Loable siempre es dar voz a todos aquellos que carecen de ella. Lo que ocurre es que el teatro-denuncia (que es tan distinto del «teatro que denuncia») cae con demasiada frecuencia en la escena contemporánea en el sesgo ideológico (de la misma vertiente en general). El gran problema es que el espectador inteligente (o no) se queda atenazado, paralizado y sin posibilidad de diálogo con la obra. Tanto las premisas como la conclusión están marcadas: los discursos, micrófono mediante, son directos, apelativos; los testimonios son incuestionables y hasta una carta que se nos reparte acentúa la perspectiva única. No se da la duda, la oportunidad para matizar, la defensa de los acusados, la controversia o, incluso, la impotencia. Cuando el dramaturgo no nos muestra los hechos y los acontecimientos desde diferentes puntos de vista y únicamente nos cuenta su «verdad», el drama pierde su entereza filosófica y conceptual.
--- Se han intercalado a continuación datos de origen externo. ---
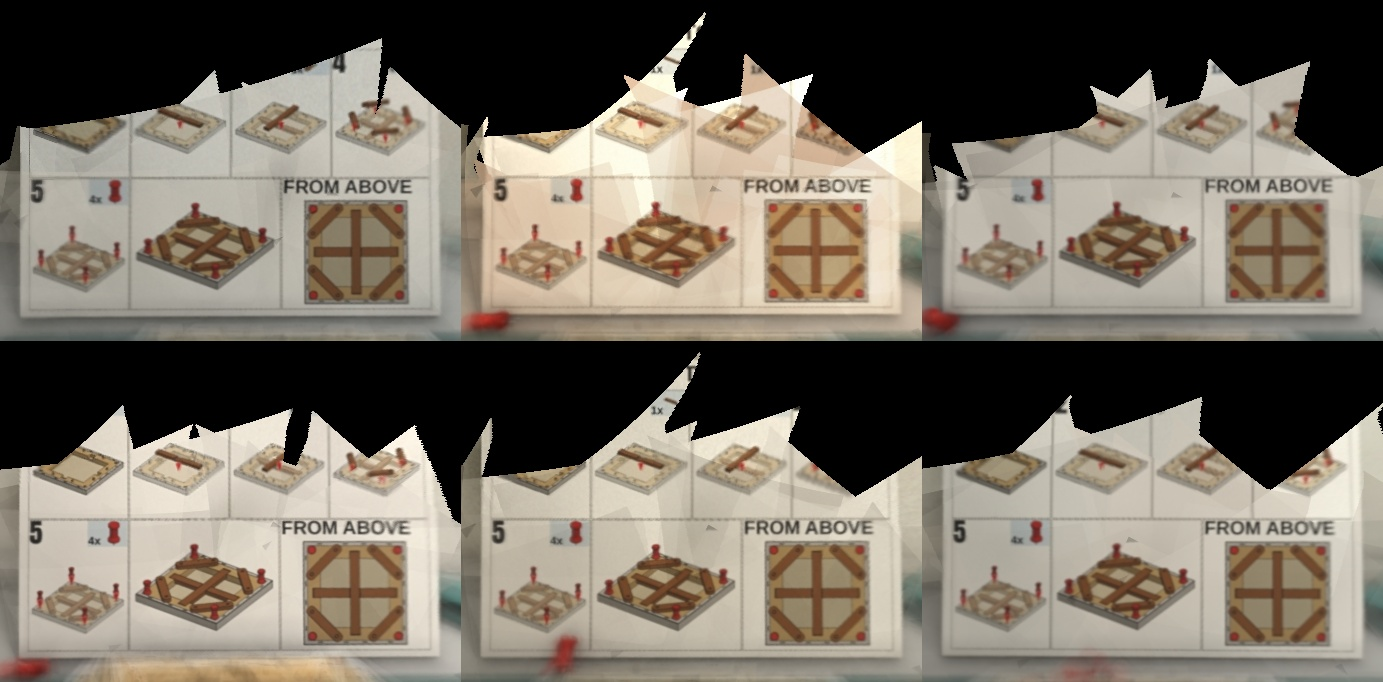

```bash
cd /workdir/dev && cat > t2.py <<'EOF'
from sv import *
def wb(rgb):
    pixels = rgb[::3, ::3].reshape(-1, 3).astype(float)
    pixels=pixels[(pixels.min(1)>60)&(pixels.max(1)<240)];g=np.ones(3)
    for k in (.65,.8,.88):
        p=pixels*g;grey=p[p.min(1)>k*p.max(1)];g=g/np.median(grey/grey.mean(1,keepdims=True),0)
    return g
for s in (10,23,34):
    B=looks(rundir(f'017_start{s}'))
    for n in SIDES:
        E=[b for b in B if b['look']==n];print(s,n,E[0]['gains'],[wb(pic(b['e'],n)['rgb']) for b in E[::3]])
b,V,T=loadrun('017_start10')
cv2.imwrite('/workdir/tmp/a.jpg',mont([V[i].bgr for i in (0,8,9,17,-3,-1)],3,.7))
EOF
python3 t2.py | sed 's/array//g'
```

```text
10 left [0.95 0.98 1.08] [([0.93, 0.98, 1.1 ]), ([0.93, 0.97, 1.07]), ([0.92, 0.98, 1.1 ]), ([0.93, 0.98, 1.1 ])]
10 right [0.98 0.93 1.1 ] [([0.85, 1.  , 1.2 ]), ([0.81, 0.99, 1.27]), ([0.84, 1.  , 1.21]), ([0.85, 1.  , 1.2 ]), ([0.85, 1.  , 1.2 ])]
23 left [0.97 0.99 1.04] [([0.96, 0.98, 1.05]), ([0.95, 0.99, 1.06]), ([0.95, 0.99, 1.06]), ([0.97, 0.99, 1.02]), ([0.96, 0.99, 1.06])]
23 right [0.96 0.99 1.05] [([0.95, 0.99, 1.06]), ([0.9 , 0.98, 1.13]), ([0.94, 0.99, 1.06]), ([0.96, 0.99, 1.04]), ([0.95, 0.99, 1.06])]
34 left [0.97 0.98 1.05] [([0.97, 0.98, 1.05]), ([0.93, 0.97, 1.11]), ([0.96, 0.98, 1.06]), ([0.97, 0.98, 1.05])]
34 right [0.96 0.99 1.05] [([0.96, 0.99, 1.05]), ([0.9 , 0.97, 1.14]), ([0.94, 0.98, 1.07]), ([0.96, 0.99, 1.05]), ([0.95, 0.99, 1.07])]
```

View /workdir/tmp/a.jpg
Esto ocurre con la obra de Zaida Alonso, quien, desde luego, ha puesto todo su esfuerzo y su valía en la dirección y en la escritura para aproximarnos a una realidad muy oscura como es el procedimiento de la contención mecánica en las unidades de siquiatría. Su abuso, la violencia que se ejerce sobre el paciente, lo «cómodo» que resulta para los equipos médicos…
Que inicialmente ya se «pida perdón» por el título es toda una declaración de intenciones. A mí me parece idóneo; porque impacta tanto por su precisión técnica, como metafóricamente, si hemos de pensar en la sociedad que es contenida mecánicamente (por diversos medios) en un sentido simbólico (no se ha explorado esa veta). De todas formas, esa sujeción no se da sobre el tapiz. No se nos ilustra con esa opresión.
La performance se elabora con el marchamo del teatro-documento, con testimonios escalofriantes que podemos escuchar. Por ejemplo, al principio, una joven habla de cómo a su hermana, después de una crisis, la dejaron «atada» durante bastantes horas y sin la posibilidad de comunicarse con su familia. Luego, más adelante, se recrea la sesión en el Parlamento del Principado de Asturias, donde se dirimió el caso de Andreas, una chica de 26 años que murió en 2017 después de estar 75 horas sujeta a la camilla. Situaciones terribles que conmocionan a cualquiera y que resultan muy válidas en la dramaturgia.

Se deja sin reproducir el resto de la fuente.